Todas as ferias de julho eu sempre viajei com a minha família, minha mãe, meu pai, minha irmã e eu. E como minha mae e meu pai são dois adoradores de artes e historia em geral, sempre fazemos viagens extremamente regadas à cultura, o que me traz recordações extremamente úteis em relação a bagagem cultural e acolhedoras em relação a família. Por último as minhas duas paixões mais profundas: Brasil e Cores. A coleção Brasil vai ser sempre inspirada em alguma cidade específica Brasileira, trazendo de alguma forma os principais elementos dessa cidade e suas cores. Conseguimos juntar a minha paixão e fascínio pelo Brasil, com a paixão que me foi ensinada pela minha mãe, as cores.

Passamos esse ano elaborando e criando a coleção de Ano Novo 2019/2020. Com o expandir e a procura pela loja, já não conseguíamos e nem podíamos mais deixar tudo no quarto de hospedes da casa do meu pai.

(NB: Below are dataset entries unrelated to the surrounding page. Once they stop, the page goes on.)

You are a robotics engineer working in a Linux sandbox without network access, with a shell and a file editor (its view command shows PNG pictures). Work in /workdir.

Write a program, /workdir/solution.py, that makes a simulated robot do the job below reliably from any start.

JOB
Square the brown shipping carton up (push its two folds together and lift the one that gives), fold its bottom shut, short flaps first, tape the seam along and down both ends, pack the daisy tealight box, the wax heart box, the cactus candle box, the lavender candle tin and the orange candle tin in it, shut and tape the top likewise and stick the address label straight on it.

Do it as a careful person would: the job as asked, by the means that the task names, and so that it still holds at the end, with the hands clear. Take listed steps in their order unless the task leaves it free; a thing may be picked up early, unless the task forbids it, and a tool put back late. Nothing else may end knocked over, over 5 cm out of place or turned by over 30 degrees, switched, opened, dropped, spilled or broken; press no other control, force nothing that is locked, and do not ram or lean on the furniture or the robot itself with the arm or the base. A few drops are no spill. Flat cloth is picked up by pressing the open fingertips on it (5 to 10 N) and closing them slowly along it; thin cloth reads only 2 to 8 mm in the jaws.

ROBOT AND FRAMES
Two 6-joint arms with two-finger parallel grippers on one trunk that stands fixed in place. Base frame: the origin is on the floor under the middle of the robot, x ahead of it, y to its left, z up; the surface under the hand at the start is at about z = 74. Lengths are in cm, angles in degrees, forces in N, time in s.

Nessa entrada do segundo semestre de 2019 começamos a dividir um ateliê com a minha mãe e uma costureira. Como se fosse um co-working, onde dividimos o espaço e os gastos em 3.

Acredito que minha maior experiência estética vem dai, do ateliê. Você chega ouvindo de longe o barulhinho da máquina de costura. Quando eu tenho tempo para comprar café chega a ser constante o cheirinho na sala. Tem sempre retalhos de tecidos espalhados pelo chão, varias paletas de cores em cima das mesas, tintas, linhas, o ateliê virou uma maquininha de criação. Tudo aquilo que sempre levei como brincadeira, virou realmente um trabalho.

O Ateliê virou meu templo, onde sinto as minhas memórias vivas, onde tenho meu momento de criação, onde acredito que saia o melhor de mim.

Ateliê; São Paulo, 2019.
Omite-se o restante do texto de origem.